Using the patsy Python package, we can generate a design matrix which we use to model the values in the expression matrix.

Y = patsy.dmatrix('np.log(num_genes) + np.log(num_mapped) + LB_type + sample_type + percent_mapped', sample_info, return_type='dataframe')

While the ADVI in Stan is fast, I didn't have the patiance to run the model on the full expression matrix. In stead I sampled 1,000 genes and ran the model on that, just as a prookf of concept.

partial_logexp = logexp.sample(1000, axis=0)

N, D = partial_logexp.T.shape
N, P = y.shape
data = {
    'N': N,
    'D': D,
    'x': partial_logexp.T,
    'P': P,
    'y': y.T

v = model.vb(data=data)

As you might see from the Stan code, the ARD parameter is \( \beta \), so we extract these for the different columns of the design matrix \( Y \).

Note that the one-hot encoding for the categorical variables is spreading variance in to multiple columns. To get a final fraction we can sum over all the variance for a given categorical variable.

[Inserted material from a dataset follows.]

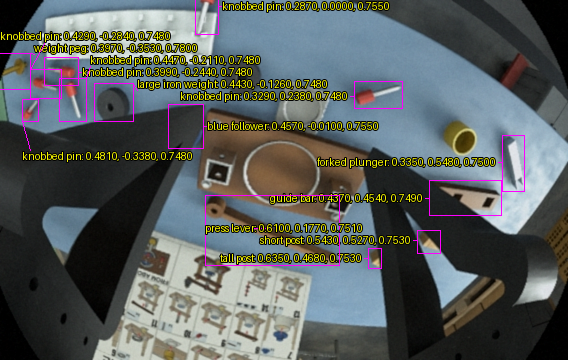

We see that the majority of variance in the data is due to sample_type, which indicate whether a sample is proper, or positive control or negative control. After this the LB_type parameter explains the second most amount of variance. (Which is a sample condition for this data, but it's not very important exactly what it is in the proof of concept).

It seems pretty stable for sub-samples of genes during my experimentation. I think this might be a neat way to quickly assess your data. I'm not sure how fast it will run for more samples though, even when sampling only 1,000 genes.

A notebook of this can be found here.

I really like how quickly problems can be solved, at least to the prototype stage, using probabilistic programming like with Stan. This short model solves a problem in an intuitive way. And the conciseness of the language meant I could write the entire model on the bus home from work.